I don't know when I fell asleep. My head dropped against the chair. My arms wrapped around my stomach, as if I could hold the baby that was no longer there.

And when I woke to the sound of the door opening... it wasn't hope I felt. It was shame.

---

---

The next morning, the pain had dulled, but the emptiness stayed.

I moved slowly around the apartment. The same apartment where we once laughed, where he once kissed me against the kitchen counter, where I once believed he loved me.

I cleaned the bathroom in silence. I didn't cry. I couldn't.

The smell of bleach mixed with the coppery scent of blood. I washed every towel, threw away the test I had saved-the one that read positive in soft pink lines. I had planned to surprise him. I even bought tiny white baby shoes.

They were still hidden in my closet.

By evening, I was sitting at the table with a cup of untouched tea. The clock ticked past ten. Damian still wasn't home.

I thought about texting him. Asking if he was okay. But what would I say?

"Did Lillian need you again?"

"Do you still remember I exist?"

"Do you know what it feels like to lose a child while lying alone in a pool of blood?"

No.

I wouldn't text.

I had already reached out. He'd already let me fall.

The door finally opened at 10:43 p.m.

He walked in like everything was normal. His shirt was slightly wrinkled, the top buttons undone. He looked... relaxed. Like he had a good evening.

His eyes barely flicked to me.

"Hey," he said, dropping his keys on the counter.

I stared at him. Said nothing.

He sniffed. "Something smells weird in here."

I swallowed, tightening my fingers around the mug.

That smell was bleach. And blood. And heartbreak.

"I cleaned the bathroom," I said softly.

He didn't respond.

Just shrugged off his jacket and walked down the hall toward our bedroom. His bedroom now. I hadn't slept there in days.

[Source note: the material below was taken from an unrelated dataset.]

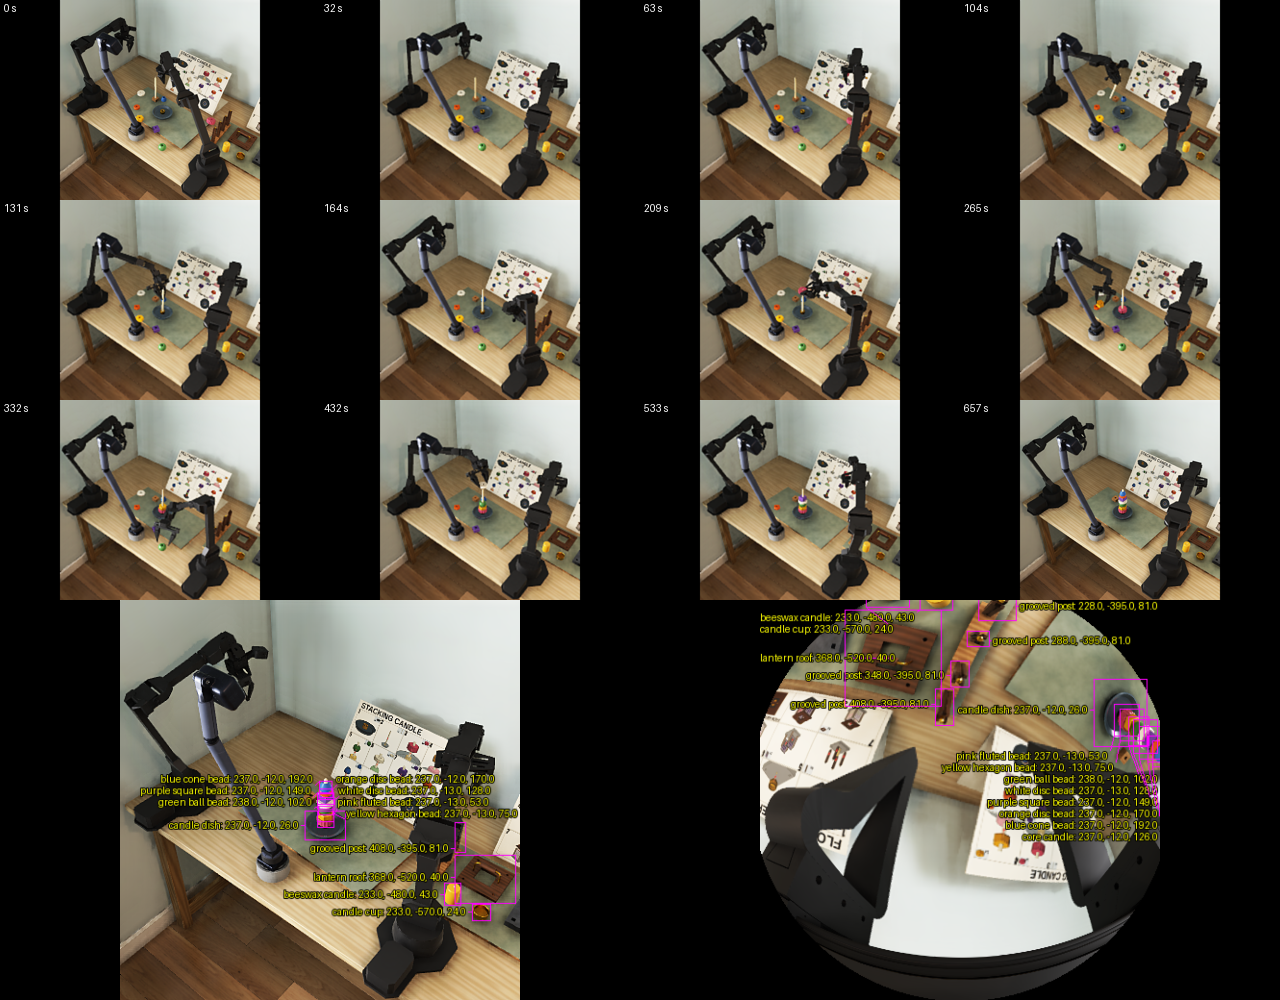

The door clicked shut behind him.

I sat in silence.

And that's when it hit me.

He never asked.

He never asked how I was. Never mentioned the baby. Never said a word about what I'd told him.

As if it never happened.

As if I never happened.

I slowly rose from the table and walked to the bedroom door. My hand hovered over the handle.

But I didn't knock.

I turned and walked to the guest room.

My bed now.

I lay there, staring at the ceiling, the silence pressing heavy against my chest.

My hand drifted to my stomach.

Empty.

Gone.

And just before my eyes closed, I heard the faint sound of a woman's laugh... coming from down the hall.